Sex of baby drives response to pregnancy stress

University of Adelaide research is showing that the sex of the baby determines the way it responds to stressors during pregnancy and its ability to survive pregnancy complications.

Male and female babies during pregnancy show different growth and development patterns following stressors during pregnancy such as disease, cigarette use or psychological stress.

The research is being carried out by the Robinson Institute's Pregnancy and Development Group, based at the Lyell McEwin Hospital and led by Associate Professor Vicki Clifton.

"What we have found is that male and female babies will respond to a stress during pregnancy by adjusting their growth patterns differently," said Associate Professor Clifton.

"The male, when mum is stressed, pretends it's not happening and keeps growing, so he can be as big as he possibly can be. The female, in response to mum's stress, will reduce her growth rate a little bit; not too much so she becomes growth restricted, but just dropping a bit below average.

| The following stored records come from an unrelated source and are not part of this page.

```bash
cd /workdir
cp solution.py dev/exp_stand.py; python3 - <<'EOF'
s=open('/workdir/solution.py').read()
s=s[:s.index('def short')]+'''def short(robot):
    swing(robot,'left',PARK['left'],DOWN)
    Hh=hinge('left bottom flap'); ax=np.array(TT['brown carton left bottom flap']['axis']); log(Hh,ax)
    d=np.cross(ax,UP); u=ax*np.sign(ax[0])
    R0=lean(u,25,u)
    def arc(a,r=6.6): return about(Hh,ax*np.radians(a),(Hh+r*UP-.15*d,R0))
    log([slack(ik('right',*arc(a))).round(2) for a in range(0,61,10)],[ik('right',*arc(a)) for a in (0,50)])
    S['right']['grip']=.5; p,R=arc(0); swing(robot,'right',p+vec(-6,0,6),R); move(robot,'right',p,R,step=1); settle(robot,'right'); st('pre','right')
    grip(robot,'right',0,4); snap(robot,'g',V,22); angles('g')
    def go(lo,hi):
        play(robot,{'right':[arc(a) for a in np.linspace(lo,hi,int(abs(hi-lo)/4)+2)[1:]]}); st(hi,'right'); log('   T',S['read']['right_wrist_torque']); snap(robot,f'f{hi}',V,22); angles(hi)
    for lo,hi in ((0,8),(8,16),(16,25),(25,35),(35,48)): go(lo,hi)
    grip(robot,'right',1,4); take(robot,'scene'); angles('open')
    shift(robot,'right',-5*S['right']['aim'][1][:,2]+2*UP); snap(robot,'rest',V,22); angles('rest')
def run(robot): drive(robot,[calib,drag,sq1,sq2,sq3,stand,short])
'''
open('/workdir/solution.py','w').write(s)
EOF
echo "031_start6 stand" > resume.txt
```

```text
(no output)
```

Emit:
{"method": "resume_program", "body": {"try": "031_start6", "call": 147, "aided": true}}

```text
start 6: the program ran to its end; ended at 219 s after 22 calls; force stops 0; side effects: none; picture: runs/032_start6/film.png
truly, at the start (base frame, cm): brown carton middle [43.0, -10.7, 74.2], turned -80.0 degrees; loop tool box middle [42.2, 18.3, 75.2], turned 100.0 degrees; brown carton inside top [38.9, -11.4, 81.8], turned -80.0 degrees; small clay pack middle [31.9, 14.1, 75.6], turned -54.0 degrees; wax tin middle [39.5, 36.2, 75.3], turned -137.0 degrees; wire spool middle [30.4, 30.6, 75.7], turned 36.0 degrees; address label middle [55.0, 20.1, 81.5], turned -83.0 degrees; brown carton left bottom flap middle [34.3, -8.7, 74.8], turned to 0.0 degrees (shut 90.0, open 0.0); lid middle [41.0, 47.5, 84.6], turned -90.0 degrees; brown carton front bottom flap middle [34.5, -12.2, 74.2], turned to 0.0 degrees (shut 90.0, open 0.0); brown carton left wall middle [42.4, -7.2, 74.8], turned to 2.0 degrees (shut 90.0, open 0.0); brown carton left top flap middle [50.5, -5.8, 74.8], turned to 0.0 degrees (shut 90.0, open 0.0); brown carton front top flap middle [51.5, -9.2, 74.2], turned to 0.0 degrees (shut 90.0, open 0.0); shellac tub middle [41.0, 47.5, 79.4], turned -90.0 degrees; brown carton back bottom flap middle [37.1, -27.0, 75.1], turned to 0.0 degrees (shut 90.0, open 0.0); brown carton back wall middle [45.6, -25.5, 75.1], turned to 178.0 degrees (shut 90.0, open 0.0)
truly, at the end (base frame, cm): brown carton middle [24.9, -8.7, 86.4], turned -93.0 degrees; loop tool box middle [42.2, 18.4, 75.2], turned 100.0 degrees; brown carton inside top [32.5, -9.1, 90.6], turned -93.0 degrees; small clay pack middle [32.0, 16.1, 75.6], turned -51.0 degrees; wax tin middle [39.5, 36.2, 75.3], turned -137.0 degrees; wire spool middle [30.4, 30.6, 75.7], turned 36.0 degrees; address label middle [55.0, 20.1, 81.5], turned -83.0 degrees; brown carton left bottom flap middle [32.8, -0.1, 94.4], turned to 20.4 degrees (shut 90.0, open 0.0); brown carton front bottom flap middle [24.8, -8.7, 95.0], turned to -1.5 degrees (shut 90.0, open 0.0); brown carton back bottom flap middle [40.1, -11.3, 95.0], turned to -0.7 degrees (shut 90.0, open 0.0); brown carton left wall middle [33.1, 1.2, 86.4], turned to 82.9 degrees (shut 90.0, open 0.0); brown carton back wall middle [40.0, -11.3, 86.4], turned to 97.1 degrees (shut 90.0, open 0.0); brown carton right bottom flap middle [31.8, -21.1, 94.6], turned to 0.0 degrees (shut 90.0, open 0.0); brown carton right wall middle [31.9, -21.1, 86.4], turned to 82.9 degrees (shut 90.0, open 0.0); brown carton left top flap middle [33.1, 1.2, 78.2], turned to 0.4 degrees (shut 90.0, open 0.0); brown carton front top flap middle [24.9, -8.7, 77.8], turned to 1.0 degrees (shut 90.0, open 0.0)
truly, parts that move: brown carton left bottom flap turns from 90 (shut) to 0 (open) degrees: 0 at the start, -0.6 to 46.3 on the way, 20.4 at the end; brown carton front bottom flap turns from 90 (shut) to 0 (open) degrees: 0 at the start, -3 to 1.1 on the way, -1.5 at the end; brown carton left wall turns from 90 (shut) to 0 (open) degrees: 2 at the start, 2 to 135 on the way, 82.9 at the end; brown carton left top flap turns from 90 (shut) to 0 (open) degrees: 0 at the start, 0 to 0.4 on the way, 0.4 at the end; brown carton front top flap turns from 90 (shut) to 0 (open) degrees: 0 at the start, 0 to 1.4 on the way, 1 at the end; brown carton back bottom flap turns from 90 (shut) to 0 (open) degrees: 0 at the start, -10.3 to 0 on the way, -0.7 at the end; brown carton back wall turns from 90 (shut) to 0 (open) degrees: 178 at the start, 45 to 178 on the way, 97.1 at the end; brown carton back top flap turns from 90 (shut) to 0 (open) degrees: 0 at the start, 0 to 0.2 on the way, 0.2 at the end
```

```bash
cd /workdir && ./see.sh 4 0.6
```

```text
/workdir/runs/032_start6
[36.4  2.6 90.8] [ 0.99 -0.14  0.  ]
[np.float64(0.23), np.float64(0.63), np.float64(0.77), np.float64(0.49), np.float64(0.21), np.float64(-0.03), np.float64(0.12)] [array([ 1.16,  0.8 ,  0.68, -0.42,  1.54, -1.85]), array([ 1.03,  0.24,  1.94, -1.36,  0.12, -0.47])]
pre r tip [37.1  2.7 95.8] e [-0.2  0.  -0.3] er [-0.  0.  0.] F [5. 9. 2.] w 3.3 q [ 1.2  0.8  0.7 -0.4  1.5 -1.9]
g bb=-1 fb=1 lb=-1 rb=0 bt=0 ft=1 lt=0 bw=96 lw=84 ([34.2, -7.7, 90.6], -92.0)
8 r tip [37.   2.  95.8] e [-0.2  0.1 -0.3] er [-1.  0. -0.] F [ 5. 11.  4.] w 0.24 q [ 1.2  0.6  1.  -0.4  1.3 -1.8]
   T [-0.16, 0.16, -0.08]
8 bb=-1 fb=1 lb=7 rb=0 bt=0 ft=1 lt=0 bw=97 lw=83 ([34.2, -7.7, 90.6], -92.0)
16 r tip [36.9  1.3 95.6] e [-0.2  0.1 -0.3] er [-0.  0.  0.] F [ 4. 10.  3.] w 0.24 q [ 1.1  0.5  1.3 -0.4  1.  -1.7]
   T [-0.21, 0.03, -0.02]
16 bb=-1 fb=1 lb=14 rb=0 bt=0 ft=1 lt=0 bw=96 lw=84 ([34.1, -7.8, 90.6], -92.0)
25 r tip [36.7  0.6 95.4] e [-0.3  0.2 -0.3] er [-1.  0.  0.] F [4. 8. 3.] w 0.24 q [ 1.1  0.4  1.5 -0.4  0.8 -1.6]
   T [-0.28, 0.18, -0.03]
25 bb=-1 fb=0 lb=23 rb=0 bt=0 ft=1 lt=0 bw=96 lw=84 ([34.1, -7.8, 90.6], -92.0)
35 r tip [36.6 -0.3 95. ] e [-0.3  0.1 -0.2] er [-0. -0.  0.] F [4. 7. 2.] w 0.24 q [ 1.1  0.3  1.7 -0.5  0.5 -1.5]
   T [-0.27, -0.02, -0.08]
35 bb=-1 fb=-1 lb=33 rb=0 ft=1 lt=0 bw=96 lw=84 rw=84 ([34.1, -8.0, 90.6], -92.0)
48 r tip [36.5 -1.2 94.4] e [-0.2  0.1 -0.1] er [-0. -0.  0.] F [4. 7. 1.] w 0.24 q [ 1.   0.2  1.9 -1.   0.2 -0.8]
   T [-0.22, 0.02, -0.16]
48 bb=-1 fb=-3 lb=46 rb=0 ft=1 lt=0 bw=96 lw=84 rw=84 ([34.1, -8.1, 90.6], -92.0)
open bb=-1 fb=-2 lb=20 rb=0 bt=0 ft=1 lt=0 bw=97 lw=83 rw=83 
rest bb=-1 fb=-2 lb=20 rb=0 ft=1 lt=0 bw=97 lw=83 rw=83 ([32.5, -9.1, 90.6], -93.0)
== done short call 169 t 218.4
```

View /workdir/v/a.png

"When there is another complication in the pregnancy either a different stress or the same one again - the female will continue to grow on that same pathway and do okay but the male baby doesn't do so well and is at greater risk of pre-term delivery, stopping growing or dying in the uterus."

Associate Professor Clifton said this sex-specific growth response had been observed in pregnancies complicated by asthma, pre-eclampsia and cigarette use but was also likely to occur in other stressful events during pregnancy such as psychological stress.

She said this sex-specific growth pattern was a result of changes in placental function caused by the stress hormone cortisol.

In female babies, increased cortisol produces changes to the placental function which lead to the reduction in growth, but the increased cortisol levels in a mother carrying a male baby doesn't produce the same changes in placental function.

Associate Professor Clifton said this research could lead to sex-specific therapies in pre-term pregnancies and premature newborns. It was also important in helping obstetricians more accurately interpret growth and development of the fetus in at-risk pregnancies.

"We are looking at what events during pregnancy cause changes in how the baby grows, what's behind this and ways in which we can improve the outcomes for pregnant women and their babies," she said.